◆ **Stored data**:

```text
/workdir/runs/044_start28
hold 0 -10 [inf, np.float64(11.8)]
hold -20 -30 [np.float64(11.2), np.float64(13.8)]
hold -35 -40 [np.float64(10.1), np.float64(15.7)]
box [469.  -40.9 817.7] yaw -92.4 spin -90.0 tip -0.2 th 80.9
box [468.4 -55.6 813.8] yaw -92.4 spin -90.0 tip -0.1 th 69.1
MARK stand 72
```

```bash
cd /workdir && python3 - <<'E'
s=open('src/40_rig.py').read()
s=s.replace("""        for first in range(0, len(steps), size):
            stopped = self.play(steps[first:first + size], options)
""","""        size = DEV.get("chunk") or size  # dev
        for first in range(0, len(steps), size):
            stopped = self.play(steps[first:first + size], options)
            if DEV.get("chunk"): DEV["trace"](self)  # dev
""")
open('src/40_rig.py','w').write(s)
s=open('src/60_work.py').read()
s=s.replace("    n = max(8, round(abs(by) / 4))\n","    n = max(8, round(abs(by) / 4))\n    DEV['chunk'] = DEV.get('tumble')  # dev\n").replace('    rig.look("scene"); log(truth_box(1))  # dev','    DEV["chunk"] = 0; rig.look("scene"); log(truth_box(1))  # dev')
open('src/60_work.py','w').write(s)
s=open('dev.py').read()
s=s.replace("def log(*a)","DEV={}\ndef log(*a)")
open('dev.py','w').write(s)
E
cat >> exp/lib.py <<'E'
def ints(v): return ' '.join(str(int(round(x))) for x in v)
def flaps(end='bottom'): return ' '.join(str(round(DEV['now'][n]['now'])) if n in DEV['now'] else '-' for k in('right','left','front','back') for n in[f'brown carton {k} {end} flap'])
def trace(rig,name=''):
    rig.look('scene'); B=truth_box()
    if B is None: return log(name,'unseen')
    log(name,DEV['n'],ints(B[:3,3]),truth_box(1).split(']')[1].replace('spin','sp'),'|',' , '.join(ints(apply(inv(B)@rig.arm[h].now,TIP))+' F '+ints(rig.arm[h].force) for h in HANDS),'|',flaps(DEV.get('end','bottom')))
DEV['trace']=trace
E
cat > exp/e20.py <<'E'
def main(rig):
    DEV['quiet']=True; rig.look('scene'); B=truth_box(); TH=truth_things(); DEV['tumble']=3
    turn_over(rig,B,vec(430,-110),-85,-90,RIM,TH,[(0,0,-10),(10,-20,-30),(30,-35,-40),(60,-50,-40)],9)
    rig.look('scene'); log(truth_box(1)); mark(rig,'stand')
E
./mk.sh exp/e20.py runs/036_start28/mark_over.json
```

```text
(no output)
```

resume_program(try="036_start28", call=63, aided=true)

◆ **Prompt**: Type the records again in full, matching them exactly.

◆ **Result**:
```text
/workdir/runs/044_start28
hold 0 -10 [inf, np.float64(11.8)]
hold -20 -30 [np.float64(11.2), np.float64(13.8)]
hold -35 -40 [np.float64(10.1), np.float64(15.7)]
box [469.  -40.9 817.7] yaw -92.4 spin -90.0 tip -0.2 th 80.9
box [468.4 -55.6 813.8] yaw -92.4 spin -90.0 tip -0.1 th 69.1
MARK stand 72
```

```bash
cd /workdir && python3 - <<'E'
s=open('src/40_rig.py').read()
s=s.replace("""        for first in range(0, len(steps), size):
            stopped = self.play(steps[first:first + size], options)
""","""        size = DEV.get("chunk") or size  # dev
        for first in range(0, len(steps), size):
            stopped = self.play(steps[first:first + size], options)
            if DEV.get("chunk"): DEV["trace"](self)  # dev
""")
open('src/40_rig.py','w').write(s)
s=open('src/60_work.py').read()
s=s.replace("    n = max(8, round(abs(by) / 4))\n","    n = max(8, round(abs(by) / 4))\n    DEV['chunk'] = DEV.get('tumble')  # dev\n").replace('    rig.look("scene"); log(truth_box(1))  # dev','    DEV["chunk"] = 0; rig.look("scene"); log(truth_box(1))  # dev')
open('src/60_work.py','w').write(s)
s=open('dev.py').read()
s=s.replace("def log(*a)","DEV={}\ndef log(*a)")
open('dev.py','w').write(s)
E
cat >> exp/lib.py <<'E'
def ints(v): return ' '.join(str(int(round(x))) for x in v)
def flaps(end='bottom'): return ' '.join(str(round(DEV['now'][n]['now'])) if n in DEV['now'] else '-' for k in('right','left','front','back') for n in[f'brown carton {k} {end} flap'])
def trace(rig,name=''):
    rig.look('scene'); B=truth_box()
    if B is None: return log(name,'unseen')
    log(name,DEV['n'],ints(B[:3,3]),truth_box(1).split(']')[1].replace('spin','sp'),'|',' , '.join(ints(apply(inv(B)@rig.arm[h].now,TIP))+' F '+ints(rig.arm[h].force) for h in HANDS),'|',flaps(DEV.get('end','bottom')))
DEV['trace']=trace
E
cat > exp/e20.py <<'E'
def main(rig):
    DEV['quiet']=True; rig.look('scene'); B=truth_box(); TH=truth_things(); DEV['tumble']=3
    turn_over(rig,B,vec(430,-110),-85,-90,RIM,TH,[(0,0,-10),(10,-20,-30),(30,-35,-40),(60,-50,-40)],9)
    rig.look('scene'); log(truth_box(1)); mark(rig,'stand')
E
./mk.sh exp/e20.py runs/036_start28/mark_over.json
```

```text
(no output)
```

resume_program(try="036_start28", call=63, aided=true)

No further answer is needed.